Emergent Mind

Abstract

This paper addresses text-supervised semantic segmentation, aiming to learn a model capable of segmenting arbitrary visual concepts within images by using only image-text pairs without dense annotations. Existing methods have demonstrated that contrastive learning on image-text pairs effectively aligns visual segments with the meanings of texts. We notice that there is a discrepancy between text alignment and semantic segmentation: A text often consists of multiple semantic concepts, whereas semantic segmentation strives to create semantically homogeneous segments. To address this issue, we propose a novel framework, Image-Text Co-Decomposition (CoDe), where the paired image and text are jointly decomposed into a set of image regions and a set of word segments, respectively, and contrastive learning is developed to enforce region-word alignment. To work with a vision-language model, we present a prompt learning mechanism that derives an extra representation to highlight an image segment or a word segment of interest, with which more effective features can be extracted from that segment. Comprehensive experimental results demonstrate that our method performs favorably against existing text-supervised semantic segmentation methods on six benchmark datasets.

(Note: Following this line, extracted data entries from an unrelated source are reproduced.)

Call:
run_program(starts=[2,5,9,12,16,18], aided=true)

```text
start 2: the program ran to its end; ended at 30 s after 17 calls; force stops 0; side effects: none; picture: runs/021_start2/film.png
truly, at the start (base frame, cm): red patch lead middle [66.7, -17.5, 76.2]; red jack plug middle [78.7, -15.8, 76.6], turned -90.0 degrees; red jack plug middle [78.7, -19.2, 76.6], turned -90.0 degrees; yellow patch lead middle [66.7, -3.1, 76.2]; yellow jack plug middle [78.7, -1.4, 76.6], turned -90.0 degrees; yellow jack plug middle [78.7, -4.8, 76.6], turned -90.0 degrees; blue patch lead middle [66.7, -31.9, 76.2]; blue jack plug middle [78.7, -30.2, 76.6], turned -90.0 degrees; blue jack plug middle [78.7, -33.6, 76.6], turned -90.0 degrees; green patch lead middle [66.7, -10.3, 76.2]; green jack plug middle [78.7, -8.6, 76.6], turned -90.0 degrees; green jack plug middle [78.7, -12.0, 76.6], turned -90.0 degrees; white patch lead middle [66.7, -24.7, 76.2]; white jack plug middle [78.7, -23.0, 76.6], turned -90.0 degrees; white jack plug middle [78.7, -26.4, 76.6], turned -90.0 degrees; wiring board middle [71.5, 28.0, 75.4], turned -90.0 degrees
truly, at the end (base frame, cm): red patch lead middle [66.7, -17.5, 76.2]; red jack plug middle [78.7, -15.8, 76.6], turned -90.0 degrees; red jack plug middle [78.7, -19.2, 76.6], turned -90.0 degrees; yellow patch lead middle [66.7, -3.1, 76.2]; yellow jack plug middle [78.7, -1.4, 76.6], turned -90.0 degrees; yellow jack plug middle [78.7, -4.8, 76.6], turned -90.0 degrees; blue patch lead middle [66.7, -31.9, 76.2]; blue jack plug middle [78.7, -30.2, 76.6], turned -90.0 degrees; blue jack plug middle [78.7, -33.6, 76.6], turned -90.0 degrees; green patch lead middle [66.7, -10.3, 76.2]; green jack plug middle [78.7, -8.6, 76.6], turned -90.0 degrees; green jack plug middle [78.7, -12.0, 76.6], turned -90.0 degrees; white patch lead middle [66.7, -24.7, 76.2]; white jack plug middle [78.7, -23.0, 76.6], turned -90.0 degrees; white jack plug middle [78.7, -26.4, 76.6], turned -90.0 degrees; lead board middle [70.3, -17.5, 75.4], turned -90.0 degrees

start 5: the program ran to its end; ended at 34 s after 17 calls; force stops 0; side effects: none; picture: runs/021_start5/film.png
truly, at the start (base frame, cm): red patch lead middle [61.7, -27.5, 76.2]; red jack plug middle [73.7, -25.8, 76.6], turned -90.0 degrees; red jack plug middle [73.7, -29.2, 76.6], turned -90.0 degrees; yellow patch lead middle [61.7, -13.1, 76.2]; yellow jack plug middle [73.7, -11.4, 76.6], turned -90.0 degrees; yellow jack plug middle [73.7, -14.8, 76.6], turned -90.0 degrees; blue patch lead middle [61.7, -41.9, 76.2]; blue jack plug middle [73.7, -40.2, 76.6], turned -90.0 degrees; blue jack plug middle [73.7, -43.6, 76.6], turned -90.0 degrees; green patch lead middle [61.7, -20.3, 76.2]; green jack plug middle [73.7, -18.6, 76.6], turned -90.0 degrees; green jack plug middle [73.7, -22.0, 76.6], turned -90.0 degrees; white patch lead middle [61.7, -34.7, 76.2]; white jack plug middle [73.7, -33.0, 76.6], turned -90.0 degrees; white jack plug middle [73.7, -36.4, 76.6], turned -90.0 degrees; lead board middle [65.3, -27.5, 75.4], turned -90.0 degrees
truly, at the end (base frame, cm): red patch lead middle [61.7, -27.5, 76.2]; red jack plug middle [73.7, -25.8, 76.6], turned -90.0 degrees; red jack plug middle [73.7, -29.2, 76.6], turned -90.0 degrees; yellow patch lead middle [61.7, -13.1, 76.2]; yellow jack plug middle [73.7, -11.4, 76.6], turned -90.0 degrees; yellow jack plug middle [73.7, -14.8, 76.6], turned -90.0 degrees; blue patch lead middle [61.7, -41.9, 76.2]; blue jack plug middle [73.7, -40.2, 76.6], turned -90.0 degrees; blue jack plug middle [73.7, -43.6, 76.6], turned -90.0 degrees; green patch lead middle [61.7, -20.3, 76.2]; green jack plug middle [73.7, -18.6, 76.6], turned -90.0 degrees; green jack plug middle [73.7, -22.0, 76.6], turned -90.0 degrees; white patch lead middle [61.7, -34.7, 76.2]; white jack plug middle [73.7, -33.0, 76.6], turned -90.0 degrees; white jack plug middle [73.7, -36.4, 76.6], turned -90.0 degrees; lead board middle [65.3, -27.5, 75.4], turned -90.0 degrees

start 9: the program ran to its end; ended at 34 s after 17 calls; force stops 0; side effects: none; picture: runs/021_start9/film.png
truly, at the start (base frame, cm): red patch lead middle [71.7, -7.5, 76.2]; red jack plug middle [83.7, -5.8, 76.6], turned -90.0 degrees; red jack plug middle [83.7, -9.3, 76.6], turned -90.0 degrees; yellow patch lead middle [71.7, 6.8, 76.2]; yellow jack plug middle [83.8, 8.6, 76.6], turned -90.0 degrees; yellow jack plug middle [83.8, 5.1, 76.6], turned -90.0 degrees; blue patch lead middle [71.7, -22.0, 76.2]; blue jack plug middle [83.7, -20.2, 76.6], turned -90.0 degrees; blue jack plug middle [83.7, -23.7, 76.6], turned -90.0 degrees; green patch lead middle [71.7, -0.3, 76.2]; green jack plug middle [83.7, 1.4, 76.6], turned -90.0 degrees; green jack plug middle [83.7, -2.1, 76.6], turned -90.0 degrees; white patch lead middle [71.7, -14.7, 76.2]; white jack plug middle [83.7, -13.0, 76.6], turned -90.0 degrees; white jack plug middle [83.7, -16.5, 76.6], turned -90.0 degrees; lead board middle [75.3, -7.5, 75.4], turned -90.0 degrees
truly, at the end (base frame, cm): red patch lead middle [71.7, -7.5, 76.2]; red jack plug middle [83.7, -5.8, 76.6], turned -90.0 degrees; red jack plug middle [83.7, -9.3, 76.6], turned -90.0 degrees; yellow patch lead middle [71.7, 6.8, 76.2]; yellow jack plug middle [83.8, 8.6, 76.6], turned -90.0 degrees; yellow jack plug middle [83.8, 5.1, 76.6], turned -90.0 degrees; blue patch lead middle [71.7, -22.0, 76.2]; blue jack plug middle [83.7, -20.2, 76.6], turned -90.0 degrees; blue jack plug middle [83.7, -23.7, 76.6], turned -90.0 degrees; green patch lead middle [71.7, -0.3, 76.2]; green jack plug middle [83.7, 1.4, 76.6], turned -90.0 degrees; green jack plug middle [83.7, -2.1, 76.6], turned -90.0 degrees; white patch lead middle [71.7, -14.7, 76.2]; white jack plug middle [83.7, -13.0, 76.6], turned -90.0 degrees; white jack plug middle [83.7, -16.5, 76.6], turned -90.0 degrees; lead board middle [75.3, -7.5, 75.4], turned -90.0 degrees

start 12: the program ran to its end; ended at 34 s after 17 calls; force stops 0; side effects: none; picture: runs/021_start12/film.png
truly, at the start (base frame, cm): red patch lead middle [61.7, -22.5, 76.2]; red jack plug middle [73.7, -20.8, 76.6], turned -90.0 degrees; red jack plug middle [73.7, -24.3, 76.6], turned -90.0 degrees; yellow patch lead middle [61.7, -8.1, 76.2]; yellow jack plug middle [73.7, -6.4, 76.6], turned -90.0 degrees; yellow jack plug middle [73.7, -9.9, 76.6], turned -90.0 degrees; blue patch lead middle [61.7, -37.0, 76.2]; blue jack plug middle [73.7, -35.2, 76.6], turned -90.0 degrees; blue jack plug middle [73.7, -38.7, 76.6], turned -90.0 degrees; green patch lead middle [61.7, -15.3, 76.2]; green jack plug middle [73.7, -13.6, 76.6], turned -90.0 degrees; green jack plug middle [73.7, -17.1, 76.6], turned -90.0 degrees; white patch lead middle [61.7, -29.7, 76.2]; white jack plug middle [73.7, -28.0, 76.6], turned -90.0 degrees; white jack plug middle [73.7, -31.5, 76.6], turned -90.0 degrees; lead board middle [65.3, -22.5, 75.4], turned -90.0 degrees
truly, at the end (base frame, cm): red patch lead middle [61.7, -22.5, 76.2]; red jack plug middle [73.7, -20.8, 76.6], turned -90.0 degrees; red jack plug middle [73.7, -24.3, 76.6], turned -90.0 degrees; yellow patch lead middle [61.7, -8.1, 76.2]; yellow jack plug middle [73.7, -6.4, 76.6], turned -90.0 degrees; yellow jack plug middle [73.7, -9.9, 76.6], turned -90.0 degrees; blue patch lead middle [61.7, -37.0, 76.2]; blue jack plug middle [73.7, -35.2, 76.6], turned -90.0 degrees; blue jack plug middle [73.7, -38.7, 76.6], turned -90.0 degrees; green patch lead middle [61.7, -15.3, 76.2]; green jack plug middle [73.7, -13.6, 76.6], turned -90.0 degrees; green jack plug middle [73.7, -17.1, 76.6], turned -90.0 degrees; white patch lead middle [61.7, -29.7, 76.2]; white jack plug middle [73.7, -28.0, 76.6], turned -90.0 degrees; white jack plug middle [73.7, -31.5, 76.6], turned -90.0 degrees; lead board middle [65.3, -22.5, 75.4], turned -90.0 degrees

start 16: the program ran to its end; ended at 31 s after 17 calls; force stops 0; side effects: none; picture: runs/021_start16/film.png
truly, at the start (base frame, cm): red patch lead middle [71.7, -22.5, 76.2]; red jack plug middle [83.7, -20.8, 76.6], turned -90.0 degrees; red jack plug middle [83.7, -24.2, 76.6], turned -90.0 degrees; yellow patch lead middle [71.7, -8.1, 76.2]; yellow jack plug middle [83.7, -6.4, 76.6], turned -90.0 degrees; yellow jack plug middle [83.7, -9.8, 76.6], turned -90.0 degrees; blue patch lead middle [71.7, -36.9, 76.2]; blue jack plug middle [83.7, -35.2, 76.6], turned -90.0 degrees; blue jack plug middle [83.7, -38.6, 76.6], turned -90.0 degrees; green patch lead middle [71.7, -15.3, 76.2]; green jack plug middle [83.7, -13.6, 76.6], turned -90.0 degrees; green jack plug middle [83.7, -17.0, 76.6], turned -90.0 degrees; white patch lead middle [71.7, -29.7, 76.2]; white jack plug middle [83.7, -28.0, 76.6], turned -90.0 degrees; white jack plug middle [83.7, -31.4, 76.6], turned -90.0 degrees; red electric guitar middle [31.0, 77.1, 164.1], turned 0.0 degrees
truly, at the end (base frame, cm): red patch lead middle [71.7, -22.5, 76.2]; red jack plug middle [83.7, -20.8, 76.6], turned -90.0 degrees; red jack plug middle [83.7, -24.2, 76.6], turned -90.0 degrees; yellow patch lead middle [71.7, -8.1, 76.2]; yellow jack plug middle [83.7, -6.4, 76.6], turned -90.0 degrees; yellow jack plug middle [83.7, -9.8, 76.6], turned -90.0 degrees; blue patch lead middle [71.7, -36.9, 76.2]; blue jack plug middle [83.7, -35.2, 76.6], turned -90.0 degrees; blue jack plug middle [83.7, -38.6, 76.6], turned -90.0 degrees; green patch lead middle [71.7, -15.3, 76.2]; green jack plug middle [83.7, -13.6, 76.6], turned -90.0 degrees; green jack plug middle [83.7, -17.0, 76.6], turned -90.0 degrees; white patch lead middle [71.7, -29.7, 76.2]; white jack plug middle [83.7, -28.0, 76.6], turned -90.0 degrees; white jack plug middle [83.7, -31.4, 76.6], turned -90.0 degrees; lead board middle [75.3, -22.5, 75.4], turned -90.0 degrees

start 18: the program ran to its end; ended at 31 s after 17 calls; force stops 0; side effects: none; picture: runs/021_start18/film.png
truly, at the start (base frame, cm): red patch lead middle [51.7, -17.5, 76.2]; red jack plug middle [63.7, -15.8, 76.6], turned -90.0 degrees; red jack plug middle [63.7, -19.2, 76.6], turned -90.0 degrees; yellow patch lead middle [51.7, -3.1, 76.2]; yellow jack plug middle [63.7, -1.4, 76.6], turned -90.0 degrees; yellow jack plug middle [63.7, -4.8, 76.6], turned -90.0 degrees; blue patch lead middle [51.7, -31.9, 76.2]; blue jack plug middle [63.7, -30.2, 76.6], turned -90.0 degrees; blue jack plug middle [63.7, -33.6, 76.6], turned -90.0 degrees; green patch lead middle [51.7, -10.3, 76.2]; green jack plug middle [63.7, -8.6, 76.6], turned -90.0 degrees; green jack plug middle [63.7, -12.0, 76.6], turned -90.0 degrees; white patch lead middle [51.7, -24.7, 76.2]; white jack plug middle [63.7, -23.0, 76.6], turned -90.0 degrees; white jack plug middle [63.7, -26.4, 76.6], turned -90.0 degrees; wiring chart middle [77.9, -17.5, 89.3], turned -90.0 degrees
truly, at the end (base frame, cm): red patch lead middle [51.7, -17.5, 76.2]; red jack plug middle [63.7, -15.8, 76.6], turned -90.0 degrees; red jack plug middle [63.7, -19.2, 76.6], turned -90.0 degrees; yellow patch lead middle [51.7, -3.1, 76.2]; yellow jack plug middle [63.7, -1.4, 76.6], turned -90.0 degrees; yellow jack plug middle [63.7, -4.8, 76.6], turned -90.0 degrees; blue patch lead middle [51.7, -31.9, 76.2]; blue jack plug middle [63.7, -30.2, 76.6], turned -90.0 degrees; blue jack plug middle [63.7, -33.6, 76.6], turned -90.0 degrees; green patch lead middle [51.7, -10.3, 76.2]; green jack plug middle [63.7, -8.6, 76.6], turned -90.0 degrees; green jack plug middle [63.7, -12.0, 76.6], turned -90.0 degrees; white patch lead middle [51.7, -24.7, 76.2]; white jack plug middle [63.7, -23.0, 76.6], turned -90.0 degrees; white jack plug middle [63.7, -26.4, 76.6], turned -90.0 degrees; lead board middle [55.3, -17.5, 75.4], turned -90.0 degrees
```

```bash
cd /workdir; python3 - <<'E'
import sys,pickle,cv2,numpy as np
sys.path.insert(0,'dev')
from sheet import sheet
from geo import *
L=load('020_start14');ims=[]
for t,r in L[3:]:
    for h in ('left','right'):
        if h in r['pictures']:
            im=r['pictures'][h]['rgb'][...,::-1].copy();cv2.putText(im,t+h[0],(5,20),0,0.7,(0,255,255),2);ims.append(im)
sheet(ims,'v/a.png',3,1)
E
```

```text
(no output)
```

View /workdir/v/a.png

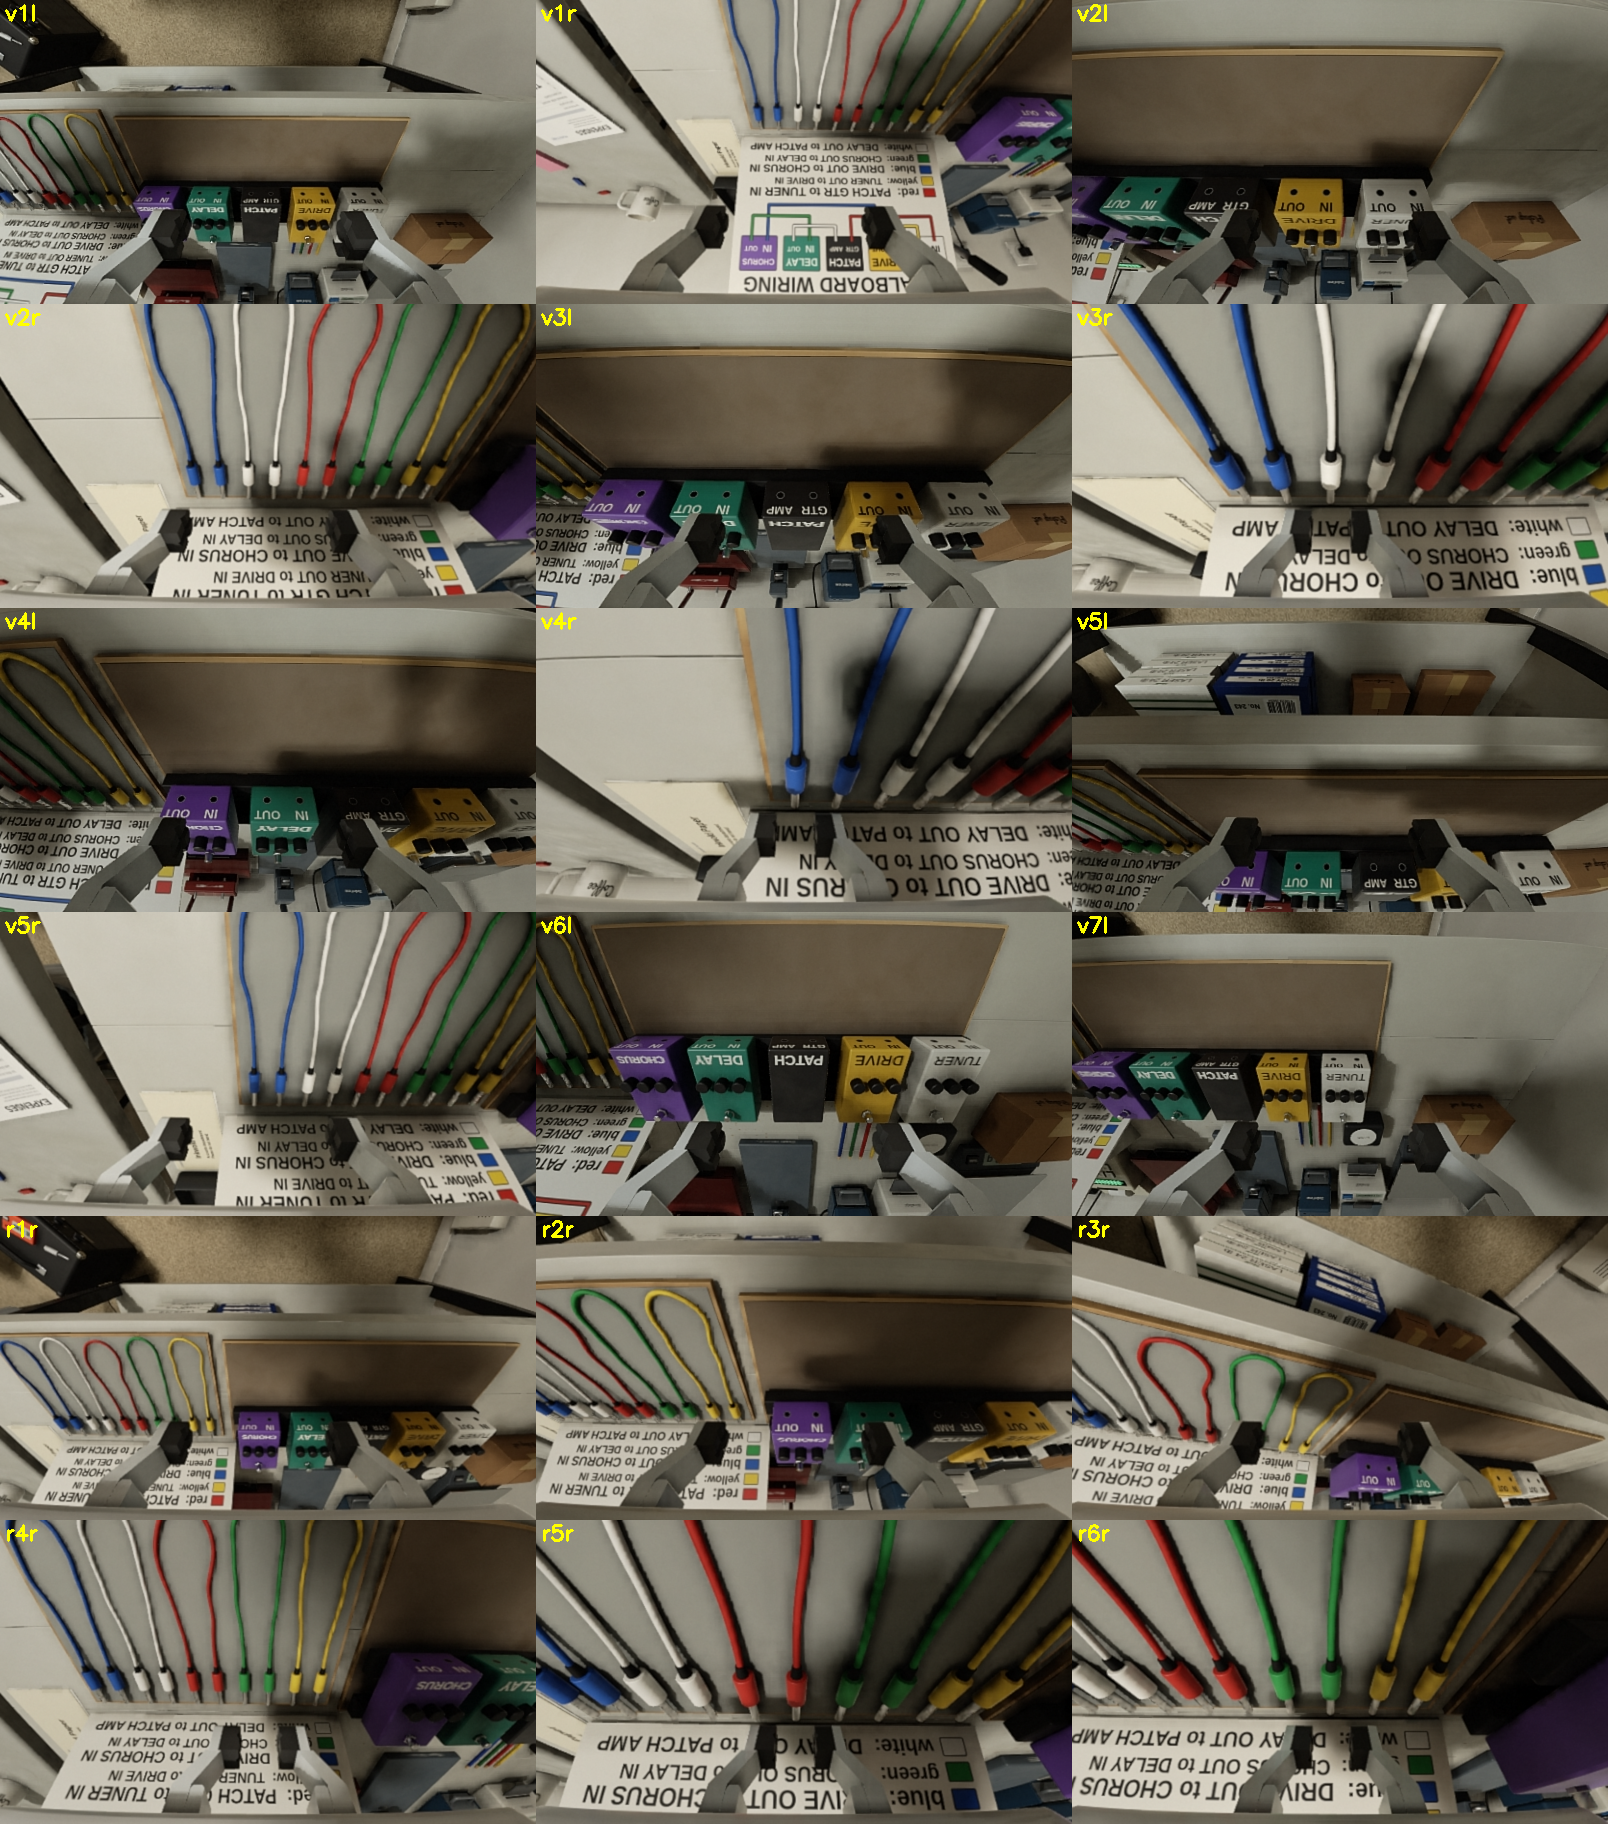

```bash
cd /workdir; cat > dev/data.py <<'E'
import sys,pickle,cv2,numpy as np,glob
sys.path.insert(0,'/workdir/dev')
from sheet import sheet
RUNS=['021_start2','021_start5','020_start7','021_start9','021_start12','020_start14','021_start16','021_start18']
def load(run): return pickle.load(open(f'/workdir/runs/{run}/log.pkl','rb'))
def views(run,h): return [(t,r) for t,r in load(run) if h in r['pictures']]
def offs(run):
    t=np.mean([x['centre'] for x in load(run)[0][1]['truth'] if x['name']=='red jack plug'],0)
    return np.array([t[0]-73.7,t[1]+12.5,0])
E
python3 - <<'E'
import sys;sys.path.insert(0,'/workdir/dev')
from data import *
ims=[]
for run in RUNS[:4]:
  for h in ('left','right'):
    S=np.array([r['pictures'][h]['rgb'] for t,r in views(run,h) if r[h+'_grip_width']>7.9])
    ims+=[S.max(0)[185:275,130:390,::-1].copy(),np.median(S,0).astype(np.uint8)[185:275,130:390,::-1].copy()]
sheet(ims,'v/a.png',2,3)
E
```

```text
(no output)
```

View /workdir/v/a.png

Paper introduces region-word alignment through image-text co-decomposition for text-supervised semantic segmentation.

Overview

  • Introduces CoDe, a novel framework for text-supervised semantic segmentation that aligns image regions with word segments to improve performance.

  • Employs visual-language models for decomposing images into regions and texts into keywords, reducing the training and testing phase discrepancy.

  • Demonstrates superior performance on six benchmark datasets, showing notable advancements in zero-shot semantic segmentation.

  • Suggests potential for further research in vision-language processing, aiming for broader applications in computer vision through accurate visual-textual alignment.

Towards Accurate Text-Supervised Semantic Segmentation via Image-Text Co-Decomposition

Introduction

Semantic segmentation has been a critical task enabling various applications in computer vision, such as autonomous driving, robotic navigation, and medical image analysis. Traditionally, fully supervised methods have reigned supreme, primarily hindered by the high costs associated with obtaining pixel-level annotations. In response, text-supervised semantic segmentation has emerged as an appealing avenue, leveraging the abundant image-text pairs available on the internet to overcome the annotation bottleneck. This work introduces a novel framework, CoDe (Co-Decomposition), that fundamentally addresses the limitations inherent in existing text-supervised methods by facilitating an alignment between image regions and word segments to significantly enhance semantic segmentation performance.

Methodology

Image-Text Co-Decomposition (CoDe) Framework

CoDe establishes a direct correspondence between image and text by decomposing them into semantically relevant regions and word segments, respectively. This decomposition is achieved by employing a visual-language model tailored for segmenting an image into regions and segregating a text into word segments based on selected keywords (nouns). This direct mapping between decomposed image regions and corresponding word segments drastically reduces the discrepancy between training and testing phases, peculiar to prior methods.

  • Image and Text Segmenters: Functioning as the core components, these segmenters are designed for deducing semantically coherent regions from images and word segments from text, respectively, facilitated by the selection of nouns from the text.
  • Region-Word Alignment Module: By leveraging contrastive learning, a consensus between the image and word segments is enforced, strategically reducing the gap prevalent in earlier methods between the training objective and the actual task of semantic segmentation.

Highlighted Region and Word Prompts

Given the challenge of applying vision-language models to masked inputs—stemming from the practice of highlighting certain segments by masking others—CoDe introduces learnable prompts that serve to maintain effective feature extraction capabilities. These prompts essentially provide a consistent input structure to the vision-language model, thereby enhancing the alignment between the highlighted regions and words.

Experimental Validation

An extensive evaluation of the CoDe framework was carried out on six benchmark datasets, demonstrating its superior performance over existing text-supervised semantic segmentation methods. Notably, CoDe achieved favorable performance against state-of-the-art methods in zero-shot semantic segmentation, further supported by comprehensive ablation studies highlighting the effectiveness of its individual components and the overall approach.

Implications and Future Directions

The CoDe framework marks a significant step forward in text-supervised semantic segmentation, resolving critical discrepancies that have historically limited the efficacy of such methods. By establishing a robust mechanism for aligning image regions with word segments, CoDe not only enhances the segmentation accuracy but also opens up new possibilities for zero-shot and few-shot learning in the context of semantic segmentation. Future work could explore the integration of CoDe's principles with other tasks in vision-language processing, potentially leading to more generalized models capable of understanding and processing complex visual-textual relationships across a broader spectrum of applications.

Conclusion

The introduction of the CoDe framework represents a pivotal advancement in the field of text-supervised semantic segmentation, addressing longstanding challenges through innovative methodology. By fostering a more accurate and direct alignment between image regions and textual descriptors, CoDe sets a new standard for the development of efficient and robust semantic segmentation models, significantly broadening the horizons for research and applications in computer vision and beyond.